I don't mean to focus too much on the Giants' placekicker. It's just a glaring example of the warped sense of justice that seems to plague the league these days. Going back to Ray Rice, who got two games for literally knocking his soon-to-be wife unconscious, until that video tape unfurled before the nation, the NFL just can't seem to plant the Shield in the right arena.

The patron saint of pro football, Peyton Manning, who was also fingered in the Al Jazeera story, met with league officials. They are content with Manning's account and have cleared him of all suspicion. That had to make the NFLPA wince. Under no legal or labor obligation to speak with the NFL brass, Manning strolled right into the office and cooperated with the investigation down to the last vowel.

So it makes Matthews, Harrison, Peppers, etc. look like they are hiding behind a cloak of deception. Each has slowly waved the white flag, conceding to the epic power of the Shield and the de facto monarch that is Mr. Goodell. And that's a shame.

There's the silly notion that when Person A is unwilling to speak with the authorities, he's clearly got something to hide. But these four players are standing on principle. If a detective approaches to you and says he thinks you have an illegal hand grenade stashed under your pillow, you need not be guilty to squirm at the prospects of cops swarming your house looking for hand grenades. It's not a precise analogy, but you get the point.

Who doesn't get it? DeMaurice Smith and the lawyers who fight for the players' rights. Aaron Rodgers has openly lamented the fact that the owners have the players in a monetary, legal and public relations headlock. Players are scared to death to express their cultural or political views out of concern they will be implicitly blackballed.

But it's completely understandable that these four football players didn't simply and instantly surrender to the commissioner's demands. Goodell's threats are unfair and overreaching; they set a perilous precedent. It seems the NFL is entirely counterintuitive, branding their employees guilty until proven innocent.

You'd like to think an industry that not only owns the sports page, but, to quote Albert Brooks in Concussion, owns a day of the week, can figure out a way to split $10 billion annually and amiably. Can't they work out a way to treat their players with decency and diplomacy, behind closed doors or through back channels, instead of these gaseous accusations played out on the virtual stage of social media?

Maybe we'll find these guys suspended for crimes never committed. Then we'll have to suspend belief in a league that shoots first and asks questions later.

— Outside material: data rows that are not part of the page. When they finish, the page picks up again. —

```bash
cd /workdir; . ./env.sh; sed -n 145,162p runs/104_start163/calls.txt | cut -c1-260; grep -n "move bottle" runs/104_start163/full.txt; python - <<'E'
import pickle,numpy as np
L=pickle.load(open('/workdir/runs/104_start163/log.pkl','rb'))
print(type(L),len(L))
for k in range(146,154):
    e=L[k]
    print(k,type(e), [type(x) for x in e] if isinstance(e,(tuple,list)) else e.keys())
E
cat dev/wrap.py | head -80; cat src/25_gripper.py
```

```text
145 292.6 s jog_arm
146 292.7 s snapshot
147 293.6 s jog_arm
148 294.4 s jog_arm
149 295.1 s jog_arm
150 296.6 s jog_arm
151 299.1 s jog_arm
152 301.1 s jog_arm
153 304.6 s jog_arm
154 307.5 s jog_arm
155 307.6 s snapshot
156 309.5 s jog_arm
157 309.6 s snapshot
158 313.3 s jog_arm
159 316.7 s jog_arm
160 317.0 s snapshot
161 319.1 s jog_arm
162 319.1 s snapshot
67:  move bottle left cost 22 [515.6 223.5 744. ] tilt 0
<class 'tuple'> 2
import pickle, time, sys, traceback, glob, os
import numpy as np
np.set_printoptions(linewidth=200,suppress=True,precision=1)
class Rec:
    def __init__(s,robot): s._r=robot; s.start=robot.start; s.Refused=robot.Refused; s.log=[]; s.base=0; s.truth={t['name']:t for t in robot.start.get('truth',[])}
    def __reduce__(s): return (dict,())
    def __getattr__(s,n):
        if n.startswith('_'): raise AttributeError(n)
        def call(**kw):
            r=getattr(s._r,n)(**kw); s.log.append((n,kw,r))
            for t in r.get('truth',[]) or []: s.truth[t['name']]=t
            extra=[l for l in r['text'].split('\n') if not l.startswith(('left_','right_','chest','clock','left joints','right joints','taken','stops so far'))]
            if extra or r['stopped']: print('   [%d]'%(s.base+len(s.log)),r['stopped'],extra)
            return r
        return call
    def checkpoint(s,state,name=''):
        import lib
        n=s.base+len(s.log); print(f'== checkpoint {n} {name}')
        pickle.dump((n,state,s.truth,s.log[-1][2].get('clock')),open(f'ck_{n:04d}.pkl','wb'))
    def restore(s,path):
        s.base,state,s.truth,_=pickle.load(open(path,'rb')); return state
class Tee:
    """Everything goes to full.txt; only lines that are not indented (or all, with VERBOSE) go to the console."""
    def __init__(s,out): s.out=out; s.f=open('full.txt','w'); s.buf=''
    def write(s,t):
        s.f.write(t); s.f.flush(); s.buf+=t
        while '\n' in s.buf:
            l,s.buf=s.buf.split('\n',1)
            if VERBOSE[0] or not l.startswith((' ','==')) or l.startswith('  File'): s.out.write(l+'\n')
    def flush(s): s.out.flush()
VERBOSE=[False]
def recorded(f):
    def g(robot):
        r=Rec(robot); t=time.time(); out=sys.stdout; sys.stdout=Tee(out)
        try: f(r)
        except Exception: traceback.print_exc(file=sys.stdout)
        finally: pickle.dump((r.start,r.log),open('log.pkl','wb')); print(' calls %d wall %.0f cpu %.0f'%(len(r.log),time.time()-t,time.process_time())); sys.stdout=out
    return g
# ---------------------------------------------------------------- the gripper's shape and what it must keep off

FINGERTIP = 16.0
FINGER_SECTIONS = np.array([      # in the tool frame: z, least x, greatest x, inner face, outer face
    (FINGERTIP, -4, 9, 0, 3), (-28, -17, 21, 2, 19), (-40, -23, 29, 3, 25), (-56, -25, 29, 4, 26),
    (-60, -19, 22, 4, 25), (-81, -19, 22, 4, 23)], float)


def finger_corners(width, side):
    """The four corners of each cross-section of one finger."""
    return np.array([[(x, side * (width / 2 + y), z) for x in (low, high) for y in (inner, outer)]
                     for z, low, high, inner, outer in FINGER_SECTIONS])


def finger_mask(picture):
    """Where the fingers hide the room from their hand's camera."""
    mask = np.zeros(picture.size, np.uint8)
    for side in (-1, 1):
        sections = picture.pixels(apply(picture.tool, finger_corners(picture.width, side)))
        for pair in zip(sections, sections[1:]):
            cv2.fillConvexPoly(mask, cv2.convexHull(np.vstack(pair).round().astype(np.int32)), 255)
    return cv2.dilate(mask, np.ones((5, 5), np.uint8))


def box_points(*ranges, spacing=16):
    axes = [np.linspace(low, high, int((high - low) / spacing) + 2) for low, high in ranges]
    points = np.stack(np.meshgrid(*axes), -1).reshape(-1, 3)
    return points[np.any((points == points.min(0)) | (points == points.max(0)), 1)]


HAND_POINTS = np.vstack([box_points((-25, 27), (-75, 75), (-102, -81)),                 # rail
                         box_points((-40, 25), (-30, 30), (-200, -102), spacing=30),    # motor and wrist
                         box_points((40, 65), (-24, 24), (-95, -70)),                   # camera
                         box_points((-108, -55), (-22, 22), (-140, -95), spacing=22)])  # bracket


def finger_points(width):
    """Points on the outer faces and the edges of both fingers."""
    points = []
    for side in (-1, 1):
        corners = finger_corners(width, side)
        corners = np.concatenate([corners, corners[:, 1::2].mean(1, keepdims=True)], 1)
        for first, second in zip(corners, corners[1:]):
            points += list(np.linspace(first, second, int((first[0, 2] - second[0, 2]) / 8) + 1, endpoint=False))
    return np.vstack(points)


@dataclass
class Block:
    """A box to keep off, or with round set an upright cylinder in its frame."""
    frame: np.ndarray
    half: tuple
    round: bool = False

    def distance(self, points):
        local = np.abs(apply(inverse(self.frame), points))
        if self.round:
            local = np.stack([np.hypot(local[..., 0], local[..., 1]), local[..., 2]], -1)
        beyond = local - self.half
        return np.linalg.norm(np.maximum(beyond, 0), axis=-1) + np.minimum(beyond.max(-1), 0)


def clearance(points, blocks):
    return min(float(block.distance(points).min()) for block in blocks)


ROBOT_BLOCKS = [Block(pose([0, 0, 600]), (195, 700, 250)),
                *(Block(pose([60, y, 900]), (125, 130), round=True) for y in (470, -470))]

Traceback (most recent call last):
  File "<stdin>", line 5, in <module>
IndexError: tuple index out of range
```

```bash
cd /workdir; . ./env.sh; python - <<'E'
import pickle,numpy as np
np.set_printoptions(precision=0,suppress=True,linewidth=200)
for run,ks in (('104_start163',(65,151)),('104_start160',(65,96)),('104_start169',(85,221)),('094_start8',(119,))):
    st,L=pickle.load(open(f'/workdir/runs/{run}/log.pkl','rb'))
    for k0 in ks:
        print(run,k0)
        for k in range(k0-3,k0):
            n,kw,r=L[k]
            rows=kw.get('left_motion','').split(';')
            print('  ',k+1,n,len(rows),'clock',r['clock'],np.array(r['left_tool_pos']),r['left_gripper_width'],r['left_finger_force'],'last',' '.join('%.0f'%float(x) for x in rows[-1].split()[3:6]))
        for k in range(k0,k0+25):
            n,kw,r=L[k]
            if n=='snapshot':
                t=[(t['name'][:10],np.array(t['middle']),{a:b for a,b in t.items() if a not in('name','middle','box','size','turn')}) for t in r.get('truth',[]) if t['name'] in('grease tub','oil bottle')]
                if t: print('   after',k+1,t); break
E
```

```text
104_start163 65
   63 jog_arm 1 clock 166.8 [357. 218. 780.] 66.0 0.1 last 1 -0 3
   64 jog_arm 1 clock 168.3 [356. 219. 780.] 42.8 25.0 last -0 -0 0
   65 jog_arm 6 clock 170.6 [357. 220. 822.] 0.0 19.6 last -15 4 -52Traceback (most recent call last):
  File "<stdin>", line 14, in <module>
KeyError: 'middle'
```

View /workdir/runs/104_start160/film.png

Jason writes a weekly column for CBS Local Sports. He is a native New Yorker, sans the elitist sensibilities, and believes there's a world west of the Hudson River. A Yankees devotee and Steelers groupie, he has been scouring the forest of fertile NYC sports sections since the 1970s. He has written over 500 columns for WFAN/CBS NY, and also worked as a freelance writer for Sports Illustrated and Newsday subsidiary amNew York. He made his bones as a boxing writer, occasionally covering fights in Las Vegas, Atlantic City, but mostly inside Madison Square Garden. Follow him on Twitter @JasonKeidel.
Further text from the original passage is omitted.